A group led by researchers at Nagoya University in Japan has developed a technology to capture and release cell-free DNA (cfDNA) on nanowire surfaces from urine. By extracting this DNA, they were able to successfully detect IDH1 mutation, a characteristic genetic mutation of gliomas, a type of brain tumor. Their findings increase the effectiveness of cancer detection tests using urine. They published their results in the journal Biosensors and Bioelectronics.

As many patients have routine physicals in which they give urine samples, these samples could be effectively used to look for evidence of brain tumors. One characteristic of brain tumors is the presence of cfDNA, which are small DNA particles released as the tumor rejuvenates its cells and disposes of old damaged ones. Usually, the host’s cfDNA is cleared up by macrophages, but in the case of cancer cells, the cells divide so quickly that there is excess leftover cfDNA, which is excreted in the urine.

“The detection of these cells as a non-invasive way to check for cancer has been approved by the U.S. Food and Drug Administration for cancer screening, diagnosis, prognosis, and monitoring of cancer progression and treatment response,” Professor Takao Yasui, a member of the research group, said. “However, a major bottleneck is the lack of techniques to isolate cfDNA efficiently from urine, as the excreted cfDNA may be short, fragmented, and low concentration.”

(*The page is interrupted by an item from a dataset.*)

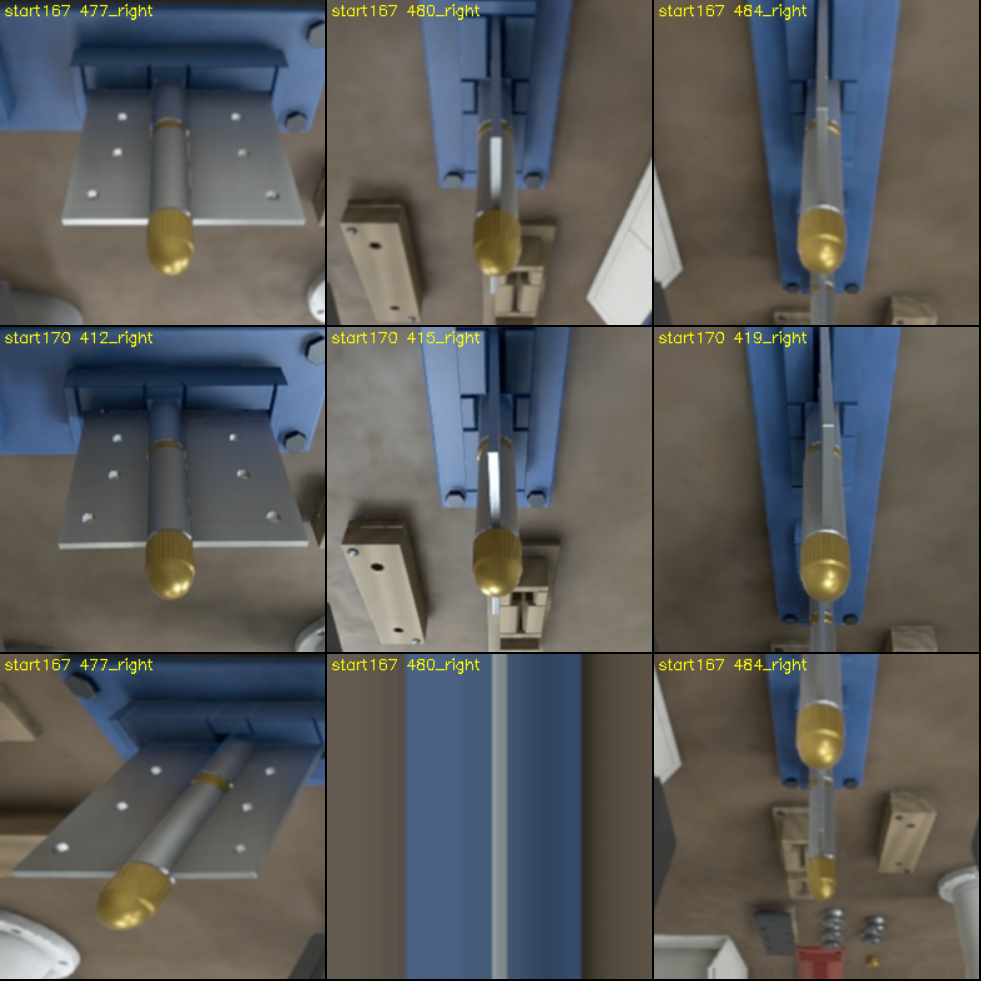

To overcome this problem, a team consisting of Professor Takao Yasui, Professor Yoshinobu Baba, and Researcher Hiromi Takahashi from the Graduate School of Engineering, along with Professor Atsushi Natsume from the Institutes of Innovation for Future Society, Nagoya University, in collaboration with Professor Takeshi Yanagida from the University of Tokyo, and Associate Professor Sakon Rahong from King Mongkut’s Institute of Technology Ladkrabang, Thailand, used a catch-and-release method on zinc oxide (ZnO) nanowire surfaces to capture cfDNA and extracellular vesicles from gliomas.

ZnO was chosen because water molecules adsorb on the surface of ZnO nanowires. These water molecules then form hydrogen bonds with any cfDNA in the urine sample. The bonded cfDNA can then be washed out, allowing researchers to isolate trace amounts of it in a sample.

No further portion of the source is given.